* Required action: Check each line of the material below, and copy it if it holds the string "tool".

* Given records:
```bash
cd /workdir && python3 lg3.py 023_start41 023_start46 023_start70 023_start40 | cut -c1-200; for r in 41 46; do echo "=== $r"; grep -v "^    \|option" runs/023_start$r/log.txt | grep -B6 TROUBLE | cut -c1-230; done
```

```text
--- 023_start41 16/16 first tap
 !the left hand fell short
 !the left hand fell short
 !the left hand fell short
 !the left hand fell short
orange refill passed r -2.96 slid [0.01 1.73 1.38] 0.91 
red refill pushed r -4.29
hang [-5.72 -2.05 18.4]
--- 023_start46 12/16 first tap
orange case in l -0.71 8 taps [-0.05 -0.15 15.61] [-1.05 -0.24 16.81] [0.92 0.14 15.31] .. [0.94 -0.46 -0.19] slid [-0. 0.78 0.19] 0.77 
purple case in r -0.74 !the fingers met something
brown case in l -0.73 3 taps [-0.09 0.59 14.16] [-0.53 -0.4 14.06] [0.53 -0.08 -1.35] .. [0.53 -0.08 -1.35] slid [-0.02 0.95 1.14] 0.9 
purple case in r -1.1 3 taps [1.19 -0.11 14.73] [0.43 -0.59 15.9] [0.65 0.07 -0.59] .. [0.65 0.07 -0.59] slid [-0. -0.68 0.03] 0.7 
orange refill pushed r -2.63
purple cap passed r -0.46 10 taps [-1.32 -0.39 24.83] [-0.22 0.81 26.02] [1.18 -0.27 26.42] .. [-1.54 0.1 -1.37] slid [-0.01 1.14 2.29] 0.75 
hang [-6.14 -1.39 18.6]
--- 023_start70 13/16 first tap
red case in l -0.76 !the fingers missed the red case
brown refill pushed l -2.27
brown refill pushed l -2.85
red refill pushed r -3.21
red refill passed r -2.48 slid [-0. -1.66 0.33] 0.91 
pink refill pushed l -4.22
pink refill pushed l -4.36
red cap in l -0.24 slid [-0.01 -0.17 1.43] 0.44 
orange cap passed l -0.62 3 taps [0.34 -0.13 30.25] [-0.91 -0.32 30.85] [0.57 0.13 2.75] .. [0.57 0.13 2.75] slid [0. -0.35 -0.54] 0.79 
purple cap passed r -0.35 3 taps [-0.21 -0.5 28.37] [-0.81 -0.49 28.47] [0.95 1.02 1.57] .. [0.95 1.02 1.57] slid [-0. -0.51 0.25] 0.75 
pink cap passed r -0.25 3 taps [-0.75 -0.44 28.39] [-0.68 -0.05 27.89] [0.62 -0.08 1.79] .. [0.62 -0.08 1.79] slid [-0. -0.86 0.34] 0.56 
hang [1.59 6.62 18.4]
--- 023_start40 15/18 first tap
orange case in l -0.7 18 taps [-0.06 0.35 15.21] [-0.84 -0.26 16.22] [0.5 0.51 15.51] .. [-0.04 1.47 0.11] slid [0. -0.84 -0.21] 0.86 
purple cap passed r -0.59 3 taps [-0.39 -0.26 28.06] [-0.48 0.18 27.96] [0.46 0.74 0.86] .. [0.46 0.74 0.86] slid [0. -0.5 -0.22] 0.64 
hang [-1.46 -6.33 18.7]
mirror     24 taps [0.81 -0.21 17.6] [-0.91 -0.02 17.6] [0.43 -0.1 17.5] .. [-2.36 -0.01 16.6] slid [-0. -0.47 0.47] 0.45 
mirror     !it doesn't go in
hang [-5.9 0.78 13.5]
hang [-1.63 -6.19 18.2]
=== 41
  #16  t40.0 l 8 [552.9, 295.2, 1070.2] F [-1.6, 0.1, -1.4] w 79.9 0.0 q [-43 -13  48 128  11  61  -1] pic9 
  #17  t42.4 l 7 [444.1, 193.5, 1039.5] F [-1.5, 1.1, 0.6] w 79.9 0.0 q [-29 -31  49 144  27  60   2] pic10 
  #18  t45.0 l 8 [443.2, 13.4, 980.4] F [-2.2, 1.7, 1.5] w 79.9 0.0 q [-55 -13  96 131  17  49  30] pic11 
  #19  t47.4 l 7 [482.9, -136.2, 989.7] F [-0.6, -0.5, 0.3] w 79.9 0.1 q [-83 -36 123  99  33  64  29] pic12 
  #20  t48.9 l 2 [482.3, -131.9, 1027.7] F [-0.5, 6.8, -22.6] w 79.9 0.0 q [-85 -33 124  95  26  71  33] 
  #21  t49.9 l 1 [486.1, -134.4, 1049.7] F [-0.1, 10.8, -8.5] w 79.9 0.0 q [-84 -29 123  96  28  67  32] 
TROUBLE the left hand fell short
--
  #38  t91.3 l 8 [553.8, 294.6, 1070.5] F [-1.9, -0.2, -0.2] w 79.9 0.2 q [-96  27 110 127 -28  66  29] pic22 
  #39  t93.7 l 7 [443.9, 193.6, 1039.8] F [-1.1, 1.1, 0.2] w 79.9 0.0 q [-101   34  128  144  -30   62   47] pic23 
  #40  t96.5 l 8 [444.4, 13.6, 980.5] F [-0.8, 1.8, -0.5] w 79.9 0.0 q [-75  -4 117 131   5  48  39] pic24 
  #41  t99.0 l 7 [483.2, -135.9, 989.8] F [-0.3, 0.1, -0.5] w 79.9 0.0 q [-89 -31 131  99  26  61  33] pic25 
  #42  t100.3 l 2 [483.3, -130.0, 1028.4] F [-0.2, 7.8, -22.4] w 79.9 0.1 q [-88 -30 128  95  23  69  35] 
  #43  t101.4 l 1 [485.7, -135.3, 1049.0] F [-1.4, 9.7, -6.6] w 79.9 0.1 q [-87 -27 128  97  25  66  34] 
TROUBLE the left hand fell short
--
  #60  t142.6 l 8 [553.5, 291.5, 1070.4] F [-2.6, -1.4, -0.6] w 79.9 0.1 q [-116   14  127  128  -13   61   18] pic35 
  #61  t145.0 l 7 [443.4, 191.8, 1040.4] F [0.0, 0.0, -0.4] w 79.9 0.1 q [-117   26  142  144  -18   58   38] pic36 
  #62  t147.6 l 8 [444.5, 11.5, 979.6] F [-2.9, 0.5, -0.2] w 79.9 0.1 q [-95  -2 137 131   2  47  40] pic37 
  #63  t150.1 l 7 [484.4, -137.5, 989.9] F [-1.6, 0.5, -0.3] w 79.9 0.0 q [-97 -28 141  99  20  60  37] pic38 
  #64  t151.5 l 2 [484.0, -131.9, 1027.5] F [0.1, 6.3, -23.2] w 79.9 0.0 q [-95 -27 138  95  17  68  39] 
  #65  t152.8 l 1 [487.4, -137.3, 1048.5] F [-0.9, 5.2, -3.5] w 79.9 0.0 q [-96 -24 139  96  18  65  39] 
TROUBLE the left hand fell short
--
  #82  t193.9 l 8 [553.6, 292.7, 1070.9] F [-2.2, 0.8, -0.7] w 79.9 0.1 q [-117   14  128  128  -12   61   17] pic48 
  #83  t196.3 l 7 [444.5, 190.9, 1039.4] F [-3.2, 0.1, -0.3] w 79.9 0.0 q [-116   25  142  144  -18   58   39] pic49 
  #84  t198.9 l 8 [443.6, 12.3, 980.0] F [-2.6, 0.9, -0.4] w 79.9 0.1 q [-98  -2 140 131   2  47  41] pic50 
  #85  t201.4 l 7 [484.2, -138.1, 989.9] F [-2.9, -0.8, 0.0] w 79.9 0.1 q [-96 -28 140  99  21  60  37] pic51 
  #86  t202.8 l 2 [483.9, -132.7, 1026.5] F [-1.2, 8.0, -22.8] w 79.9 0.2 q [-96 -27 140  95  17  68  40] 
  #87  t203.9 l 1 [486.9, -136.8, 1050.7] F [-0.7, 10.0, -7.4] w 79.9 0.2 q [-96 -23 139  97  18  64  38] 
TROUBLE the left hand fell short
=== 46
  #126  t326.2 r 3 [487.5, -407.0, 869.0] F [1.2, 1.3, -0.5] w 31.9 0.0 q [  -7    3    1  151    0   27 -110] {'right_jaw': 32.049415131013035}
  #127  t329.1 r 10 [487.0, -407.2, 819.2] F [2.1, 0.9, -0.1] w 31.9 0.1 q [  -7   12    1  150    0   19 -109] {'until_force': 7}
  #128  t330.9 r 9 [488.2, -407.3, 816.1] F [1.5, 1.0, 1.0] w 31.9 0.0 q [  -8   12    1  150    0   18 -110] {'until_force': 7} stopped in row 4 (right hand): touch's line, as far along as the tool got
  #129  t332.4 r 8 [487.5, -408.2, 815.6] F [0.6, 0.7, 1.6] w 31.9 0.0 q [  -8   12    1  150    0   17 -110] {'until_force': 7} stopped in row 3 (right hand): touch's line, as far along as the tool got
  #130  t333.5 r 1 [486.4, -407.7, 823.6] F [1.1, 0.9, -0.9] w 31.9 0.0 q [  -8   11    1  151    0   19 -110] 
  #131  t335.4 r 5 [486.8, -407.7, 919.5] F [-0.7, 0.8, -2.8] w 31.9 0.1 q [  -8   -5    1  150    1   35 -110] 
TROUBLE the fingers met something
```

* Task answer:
  #128  t330.9 r 9 [488.2, -407.3, 816.1] F [1.5, 1.0, 1.0] w 31.9 0.0 q [  -8   12    1  150    0   18 -110] {'until_force': 7} stopped in row 4 (right hand): touch's line, as far along as the tool got
  #129  t332.4 r 8 [487.5, -408.2, 815.6] F [0.6, 0.7, 1.6] w 31.9 0.0 q [  -8   12    1  150    0   17 -110] {'until_force': 7} stopped in row 3 (right hand): touch's line, as far along as the tool got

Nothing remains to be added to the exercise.